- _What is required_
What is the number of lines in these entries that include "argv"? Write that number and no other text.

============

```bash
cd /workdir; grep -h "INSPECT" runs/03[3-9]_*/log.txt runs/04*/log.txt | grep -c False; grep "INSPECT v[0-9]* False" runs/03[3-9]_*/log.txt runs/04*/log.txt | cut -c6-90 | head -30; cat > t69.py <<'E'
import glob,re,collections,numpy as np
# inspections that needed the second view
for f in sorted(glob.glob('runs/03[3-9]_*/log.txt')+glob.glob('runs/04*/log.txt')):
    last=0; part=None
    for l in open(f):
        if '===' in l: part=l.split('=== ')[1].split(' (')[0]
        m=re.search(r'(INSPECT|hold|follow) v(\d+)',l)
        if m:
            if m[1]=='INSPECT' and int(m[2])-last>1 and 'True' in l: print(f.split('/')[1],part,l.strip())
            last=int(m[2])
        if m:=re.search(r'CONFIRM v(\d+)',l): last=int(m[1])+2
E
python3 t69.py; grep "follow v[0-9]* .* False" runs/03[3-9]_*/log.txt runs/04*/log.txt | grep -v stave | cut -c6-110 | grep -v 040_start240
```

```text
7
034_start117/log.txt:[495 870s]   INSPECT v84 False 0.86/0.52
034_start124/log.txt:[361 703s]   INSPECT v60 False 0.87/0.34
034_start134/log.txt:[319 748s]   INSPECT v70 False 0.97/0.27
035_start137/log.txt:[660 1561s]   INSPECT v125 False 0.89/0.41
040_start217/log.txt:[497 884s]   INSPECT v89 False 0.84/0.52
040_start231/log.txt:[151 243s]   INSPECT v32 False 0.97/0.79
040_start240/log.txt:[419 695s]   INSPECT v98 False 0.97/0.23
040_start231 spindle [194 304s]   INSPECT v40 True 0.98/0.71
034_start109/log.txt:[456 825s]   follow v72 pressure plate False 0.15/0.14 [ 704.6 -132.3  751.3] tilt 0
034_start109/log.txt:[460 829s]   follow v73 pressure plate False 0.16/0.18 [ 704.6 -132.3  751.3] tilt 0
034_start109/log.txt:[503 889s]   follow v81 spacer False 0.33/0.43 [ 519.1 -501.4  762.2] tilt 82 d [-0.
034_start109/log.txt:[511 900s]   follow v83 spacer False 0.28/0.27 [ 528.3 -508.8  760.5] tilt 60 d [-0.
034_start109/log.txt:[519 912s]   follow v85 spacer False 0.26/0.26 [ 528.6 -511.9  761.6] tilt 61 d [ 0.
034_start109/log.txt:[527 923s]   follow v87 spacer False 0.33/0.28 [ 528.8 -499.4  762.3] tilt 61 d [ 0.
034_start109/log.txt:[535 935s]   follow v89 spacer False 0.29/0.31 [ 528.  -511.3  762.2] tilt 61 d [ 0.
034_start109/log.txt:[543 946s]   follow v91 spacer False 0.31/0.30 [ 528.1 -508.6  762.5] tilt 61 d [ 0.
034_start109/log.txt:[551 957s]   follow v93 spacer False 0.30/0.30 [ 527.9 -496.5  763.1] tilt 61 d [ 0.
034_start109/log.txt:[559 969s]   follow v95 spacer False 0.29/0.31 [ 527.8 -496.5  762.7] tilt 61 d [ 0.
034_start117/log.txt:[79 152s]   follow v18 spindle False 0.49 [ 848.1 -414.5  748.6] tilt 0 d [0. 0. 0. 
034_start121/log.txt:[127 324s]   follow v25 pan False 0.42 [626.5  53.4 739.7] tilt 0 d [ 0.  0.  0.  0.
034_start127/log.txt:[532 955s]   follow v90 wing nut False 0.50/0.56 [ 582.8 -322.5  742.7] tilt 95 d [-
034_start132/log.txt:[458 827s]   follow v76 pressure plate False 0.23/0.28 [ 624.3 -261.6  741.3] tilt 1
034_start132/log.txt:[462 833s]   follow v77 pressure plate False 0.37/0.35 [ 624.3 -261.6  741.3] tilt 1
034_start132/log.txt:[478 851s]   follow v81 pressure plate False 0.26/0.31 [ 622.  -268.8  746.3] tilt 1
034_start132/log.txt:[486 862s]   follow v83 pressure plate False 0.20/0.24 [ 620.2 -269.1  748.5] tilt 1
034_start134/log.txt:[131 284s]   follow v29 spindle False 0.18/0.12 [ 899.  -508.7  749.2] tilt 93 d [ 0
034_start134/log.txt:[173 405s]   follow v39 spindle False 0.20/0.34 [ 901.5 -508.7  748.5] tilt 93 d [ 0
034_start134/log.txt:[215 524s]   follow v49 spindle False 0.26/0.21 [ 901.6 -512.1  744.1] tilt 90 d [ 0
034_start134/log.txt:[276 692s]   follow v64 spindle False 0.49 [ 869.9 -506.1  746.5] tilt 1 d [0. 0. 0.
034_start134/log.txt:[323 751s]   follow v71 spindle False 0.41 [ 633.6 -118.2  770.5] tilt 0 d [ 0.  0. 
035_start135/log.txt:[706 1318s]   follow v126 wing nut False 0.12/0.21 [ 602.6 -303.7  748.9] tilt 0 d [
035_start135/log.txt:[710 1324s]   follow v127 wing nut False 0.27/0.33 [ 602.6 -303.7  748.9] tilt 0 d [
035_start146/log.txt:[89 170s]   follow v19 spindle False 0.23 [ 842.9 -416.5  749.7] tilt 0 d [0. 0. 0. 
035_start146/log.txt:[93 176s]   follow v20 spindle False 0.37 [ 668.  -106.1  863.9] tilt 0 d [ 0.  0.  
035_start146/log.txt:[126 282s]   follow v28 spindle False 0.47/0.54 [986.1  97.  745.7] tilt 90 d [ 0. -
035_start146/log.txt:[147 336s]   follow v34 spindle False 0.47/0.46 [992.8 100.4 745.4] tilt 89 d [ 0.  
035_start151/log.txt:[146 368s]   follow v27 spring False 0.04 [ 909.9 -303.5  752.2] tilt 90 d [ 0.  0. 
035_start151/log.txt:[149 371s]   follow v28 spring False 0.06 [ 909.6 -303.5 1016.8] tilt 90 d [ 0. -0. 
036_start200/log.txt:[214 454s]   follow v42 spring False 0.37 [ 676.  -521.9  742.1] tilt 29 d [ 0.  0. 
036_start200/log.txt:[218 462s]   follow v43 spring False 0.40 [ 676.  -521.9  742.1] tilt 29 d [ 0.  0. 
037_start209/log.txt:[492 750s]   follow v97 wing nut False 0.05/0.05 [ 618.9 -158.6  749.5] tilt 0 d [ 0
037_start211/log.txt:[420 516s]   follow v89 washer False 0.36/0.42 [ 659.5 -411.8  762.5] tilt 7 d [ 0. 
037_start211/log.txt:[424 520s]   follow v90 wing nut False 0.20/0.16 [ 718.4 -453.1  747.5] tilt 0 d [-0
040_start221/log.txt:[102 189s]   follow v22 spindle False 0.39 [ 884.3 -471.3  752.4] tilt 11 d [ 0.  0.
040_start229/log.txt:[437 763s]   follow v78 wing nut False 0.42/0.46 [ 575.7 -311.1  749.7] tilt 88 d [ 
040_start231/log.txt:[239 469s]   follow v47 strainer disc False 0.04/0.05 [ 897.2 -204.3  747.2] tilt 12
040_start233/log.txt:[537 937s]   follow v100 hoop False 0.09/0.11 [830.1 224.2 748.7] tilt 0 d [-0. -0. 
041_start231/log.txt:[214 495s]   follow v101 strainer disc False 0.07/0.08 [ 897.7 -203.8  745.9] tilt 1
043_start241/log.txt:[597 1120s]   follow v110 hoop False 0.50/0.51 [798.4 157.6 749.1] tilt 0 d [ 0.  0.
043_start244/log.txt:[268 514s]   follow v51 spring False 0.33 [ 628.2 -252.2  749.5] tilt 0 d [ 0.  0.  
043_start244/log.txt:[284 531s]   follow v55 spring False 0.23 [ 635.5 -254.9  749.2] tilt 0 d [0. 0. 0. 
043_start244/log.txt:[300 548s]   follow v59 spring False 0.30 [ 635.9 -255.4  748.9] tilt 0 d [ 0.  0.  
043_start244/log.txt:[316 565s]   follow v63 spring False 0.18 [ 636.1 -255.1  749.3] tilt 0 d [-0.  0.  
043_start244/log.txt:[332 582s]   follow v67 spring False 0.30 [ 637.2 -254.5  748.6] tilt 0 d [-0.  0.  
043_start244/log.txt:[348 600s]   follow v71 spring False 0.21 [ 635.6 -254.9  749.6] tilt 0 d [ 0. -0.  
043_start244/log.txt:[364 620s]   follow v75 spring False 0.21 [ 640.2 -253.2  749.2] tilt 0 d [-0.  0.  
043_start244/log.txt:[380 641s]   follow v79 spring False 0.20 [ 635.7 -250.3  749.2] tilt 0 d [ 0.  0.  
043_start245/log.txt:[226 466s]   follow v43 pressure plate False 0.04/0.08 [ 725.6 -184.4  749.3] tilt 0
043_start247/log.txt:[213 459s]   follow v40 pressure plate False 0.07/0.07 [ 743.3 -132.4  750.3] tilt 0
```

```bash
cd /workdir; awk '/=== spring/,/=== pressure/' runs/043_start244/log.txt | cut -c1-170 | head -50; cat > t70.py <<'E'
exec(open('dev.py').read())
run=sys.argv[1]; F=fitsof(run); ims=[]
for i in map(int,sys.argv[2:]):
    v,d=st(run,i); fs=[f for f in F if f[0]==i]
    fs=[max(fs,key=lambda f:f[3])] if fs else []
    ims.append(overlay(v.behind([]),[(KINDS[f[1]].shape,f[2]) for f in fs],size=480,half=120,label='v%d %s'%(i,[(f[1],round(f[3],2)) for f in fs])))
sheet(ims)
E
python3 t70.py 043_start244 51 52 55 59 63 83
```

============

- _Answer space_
2